Police or military were deployed during 309 of the 1,030 riot events analysed. Many of these deployments occurred in clusters, when sustained protests challenged the state. For example, during Indonesia’s sustained fuel protests over President Joko Widodo’s decision to cut energy subsidies, police forces engaged with rioters 20 times in a three-week period. Haitian police forces engaged with rioters 40 times between late August and mid-October. Rioters, decrying persistent insecurity, denouncing rising costs, and demanding the resignation of Prime Minister Ariel Henry, threw stones at police while also vandalising and looting stores. In response, the police frequently used tear gas to disperse crowds and, in one instance, reportedly shot and injured several civilians. In other cases, police were deemed inadequate, resulting in military deployment. While used less frequently than the police, military forces interacted with rioters in Ecuador, Iran, Lebanon, Sri Lanka, Ivory Coast, Malawi, Mauritania and France. The Ecuadorian military was deployed the most frequently of all the cases analysed, engaging with rioters 13 times in June 2022. In one instance, a military convoy carrying fuel was attacked by rioters, resulting in the death of a soldier.

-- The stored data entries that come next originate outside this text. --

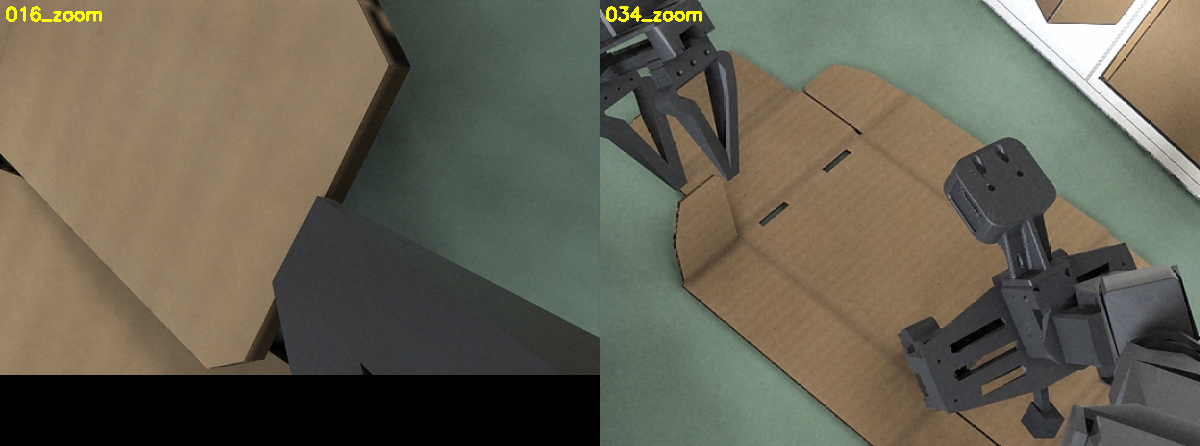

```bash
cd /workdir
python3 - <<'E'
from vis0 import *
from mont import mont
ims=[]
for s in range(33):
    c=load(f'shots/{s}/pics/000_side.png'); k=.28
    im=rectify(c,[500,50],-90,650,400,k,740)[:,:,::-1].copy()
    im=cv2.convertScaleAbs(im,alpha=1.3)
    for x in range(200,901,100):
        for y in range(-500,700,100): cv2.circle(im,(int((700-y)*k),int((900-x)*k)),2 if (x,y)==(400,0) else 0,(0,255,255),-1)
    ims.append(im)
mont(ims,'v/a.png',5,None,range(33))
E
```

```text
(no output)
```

Tear gas use was the most common tactic used by police and military to disperse crowds, with the term appearing frequently in the ACLED data. However, state forces also used lethal force, as in the aforementioned Haitian case. One of the deadliest episodes occurred when Sierra Leonian state police opening fire on protesters and rioters, resulting in a reported 21 deaths (the final figures vary). Protesting the cost of living was dangerous in 2022: in 135 events, civilians were injured or killed, with the ACLED data recording 105 fatalities as a result of these protests.

ACLED data provides that of the 12,500 protests overall, the vast majority were peaceful events, which may have achieved little more than alerting the authorities to the extent and causes of broad public discontent. This broader expression of public discontent is likely to have had a range of different political consequences, which evidently merit closer analysis.